— Успокойся, мама, она не останется в доме надолго, — ответил Рихард, надеясь, что на этом их разговор закончится. Но судя по всему, баронесса в ту ночь решила биться до конца. Она снова и снова напоминала сыну, чем чревато его поведение, и разозлилась, когда узнала, что он в очередной раз привез домой заключенную.
— Больше не будет такого, — сказал матери Рихард, чувствуя, как снова стало давить в висках из-за усталости и подавленных эмоций. — Следующей будет Ленхен.
— Следующей? Значит, ты так и не отказался от своего безумства? Биргит была права — эта русская стала проклятием для нашего дома! Она все разрушит… все разрушит! — бросила с горечью баронесса в ответ. Она замолчала на некоторое время, устремив взгляд куда-то в окно. Рихард заметил, как подозрительно блестят ее глаза от невыплаканных слез, и его уколола совесть из-за того, что причиняет боль матери своим упрямством.
— Я прошу тебя прекратить поиски, — произнесла глухо баронесса, посмотрев сыну прямо в глаза. — Я заклинаю тебя всем, что для тебя дорого. Это может дорого обойтись для нас обоих. Ради меня, Ритци… ради своей матери.
Впервые он вдруг растерялся, настолько уязвимой выглядела сейчас мать. Это было непривычно и било в самое сердце. Потому что он понимал, что не может остановиться сейчас. Не тогда, когда побывал в самом аду и видел то, что предпочел бы никогда не знать. Быть может, если бы он не знал, если бы по-прежнему верил, что все так, как твердит пропаганда наперекор слухам.
Наверное, мама прочитала ответ в его взгляде. Или сумела заглянуть в самое сердце. Но она поняла, что проиграла, использовав последнее оружие в этой битве. Ее плечи поникли, сама она как-то обмякла в кресле, будто лишилась сил, опустив голову на изголовье спинки.
— Видимо, ее не нашли в списках управления лагерей, потому что она исказила правду при поступлении в арбайтсамт, — тихо проговорила баронесса. Рихард даже дыхание затаил, понимая, что впервые за последнее время приблизился почти к финалу своих розысков. — Ее отца звали иначе, а сама она была вовсе не из Москвы, как указала в бумагах. И, клянусь тебе, я не знала, что она из семьи фольксдойче![109]
Вижу по твоему лицу, что и тебе она не сказала этого… Вот видишь, она никогда не была откровенна с тобой!

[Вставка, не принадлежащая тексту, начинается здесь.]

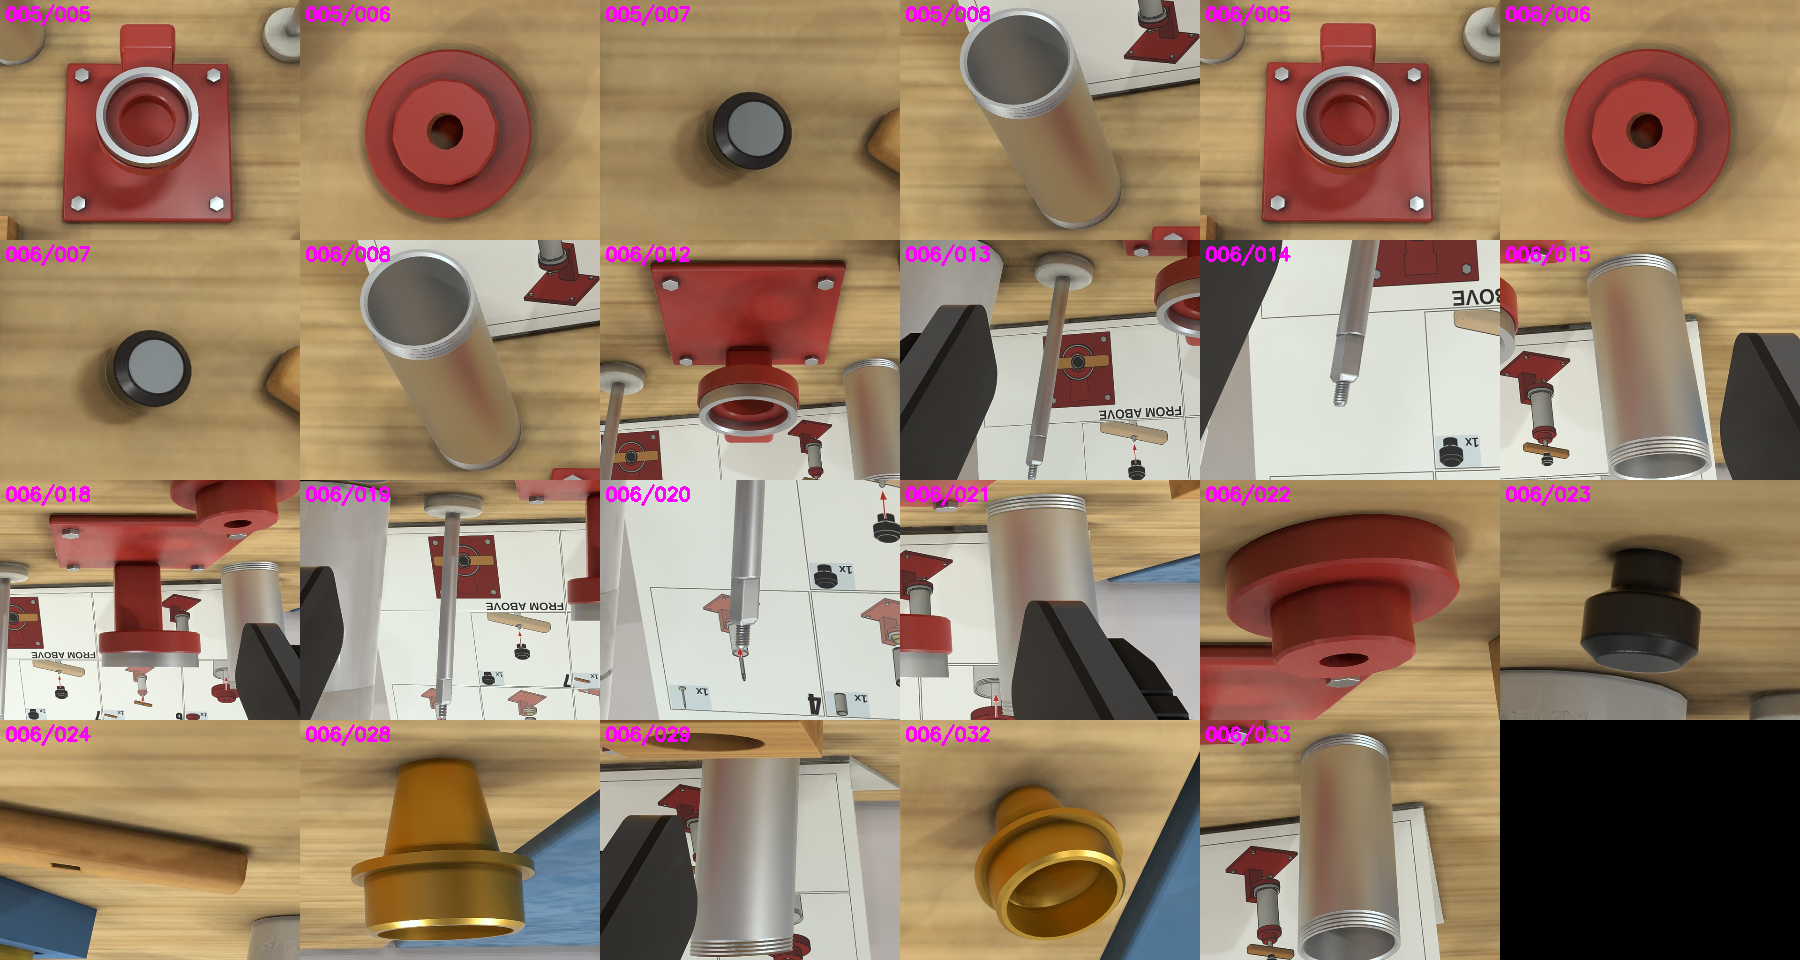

И ты мне будешь говорить, что это любовь?! Что она действительно любила тебя, а не пользовалась тобой? Ее мать была рождена в семье чистокровных немцев, пусть и носила русское имя. Я нашла это в документах арбайтсамта, копии которых мне прислали из управления Эрфурта.Рихард сделал шаг к столику, чтобы взглянуть на эти документы, о которых говорила мать, но та вдруг склонилась над теми, словно защищая бумаги, закрыла их ладонями.
— Я прошу тебя, Ритци… ради меня. Я думала, я смогу сделать это… Но я… Ритци, ты — все, что у меня есть!
— Я тебя не понимаю, мама, — медленно произнес Рихард, начиная подозревать, что мать имеет какое-то отношение к тому, что случилось. Но старательно гнал от себя эти мысли, пытаясь оправдать ее тем, что она просто не знала о его чувствах к русской и о том, что происходило между ними.
Баронесса не стала оттягивать неизбежное. Она сама собрала в стопку бумаги дрожащими пальцами и протянула сыну папку. Только немного помедлила прежде, чем разжать пальцы, передавая документы.
— Я хочу, чтобы ты знал, Рихард — я на все готова ради твоего спасения. Даже потерять тебя. Лишь бы ты не пострадал никаким образом, мой дорогой. Просто попытайся понять меня…
Рихард не стал долго размышлять над этим предисловием, от которого замерло сердце на какие-то секунды в страшном предчувствии. Стал листать бумаги, с удивлением отмечая то, что не знал прежде о Ленхен.